The Go implementation technically uses O(1) auxiliary space because it builds the answer numerically without storing digits separately.

Test Cases

solution = Solution()

assert solution.newInteger(1) == 1        # smallest valid input
assert solution.newInteger(2) == 2        # simple small case
assert solution.newInteger(8) == 8        # last single digit before transition
assert solution.newInteger(9) == 10       # first skipped 9
assert solution.newInteger(10) == 11      # continues after transition
assert solution.newInteger(17) == 18      # largest number without 9 before next jump
assert solution.newInteger(18) == 20      # transition from 18 to 20
assert solution.newInteger(80) == 88      # largest two-digit number without 9
assert solution.newInteger(81) == 100     # base-9 rollover
assert solution.newInteger(100) == 121    # larger conversion test
assert solution.newInteger(500) == 615    # mid-sized value
assert solution.newInteger(1000) == 1331  # multiple base-9 digits

Test Summary

Test Why
n = 1 Verifies smallest valid input
n = 8 Verifies final single-digit valid number
n = 9 Tests first skipped number transition
n = 10 Ensures numbering continues correctly
n = 17 Tests upper boundary before rollover
n = 18 Verifies multi-digit transition
n = 81 Tests power-of-9 rollover
n = 1000 Confirms correctness on larger values

Edge Cases

Edge Case 1: Smallest Input

When n = 1, the answer should simply be 1.

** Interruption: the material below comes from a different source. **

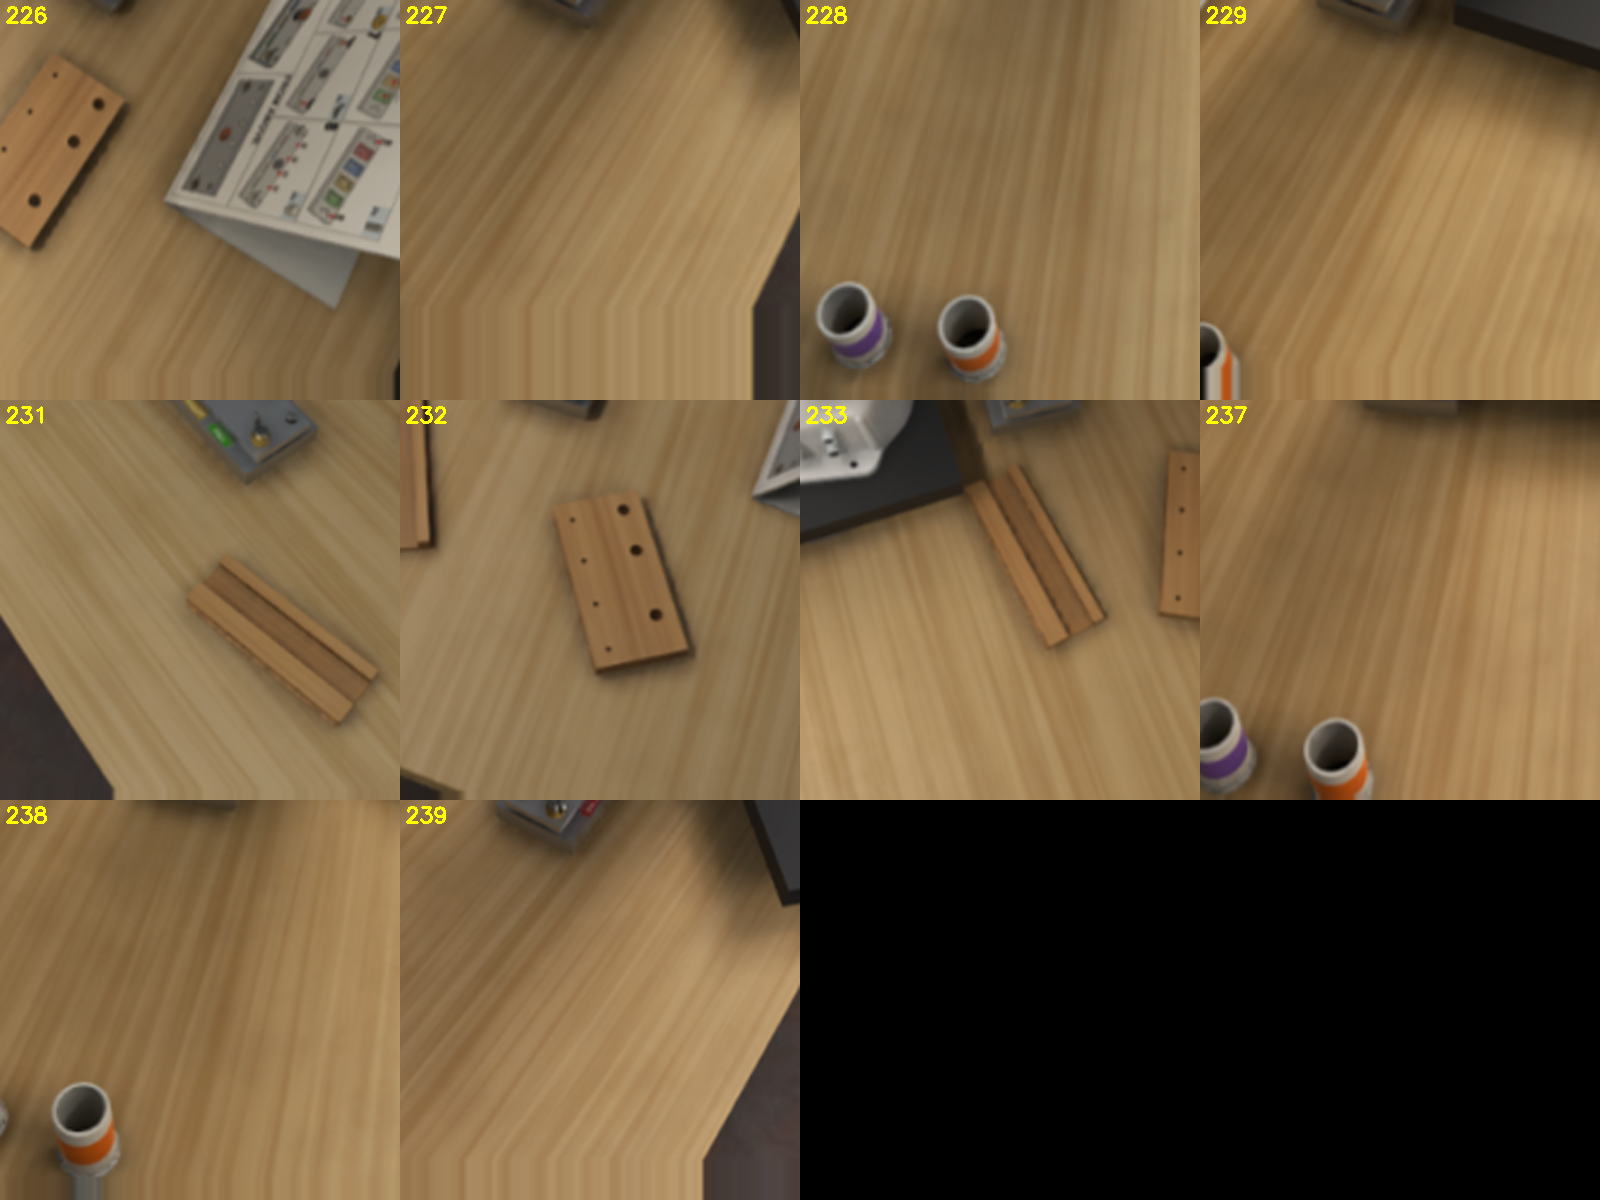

This is important because some implementations incorrectly assume multiple digits or mishandle initialization logic. Our algorithm handles this naturally because converting 1 to base-9 produces "1".

Edge Case 2: Power of 9 Transitions

Values such as:

9, 81, 729

are important because they create digit rollovers in base-9:

9   -> 10
81  -> 100
729 -> 1000

These transitions are common sources of off-by-one errors. Since the algorithm uses standard base conversion, the rollover behavior is automatically correct.

Edge Case 3: Large Inputs

The constraint allows values up to:

8 * 10^8

A brute force solution would be far too slow here.

The optimal solution remains efficient because it only processes the number of base-9 digits, which is very small compared to the magnitude of the input. Even for the maximum input size, the loop executes only around 10 iterations.

Edge Case 4: Avoiding Digit 9 Completely

A buggy implementation might accidentally generate decimal numbers containing 9.

Our method guarantees correctness mathematically because base-9 digits are restricted to:

0 through 8

Therefore, digit 9 can never appear in the final result.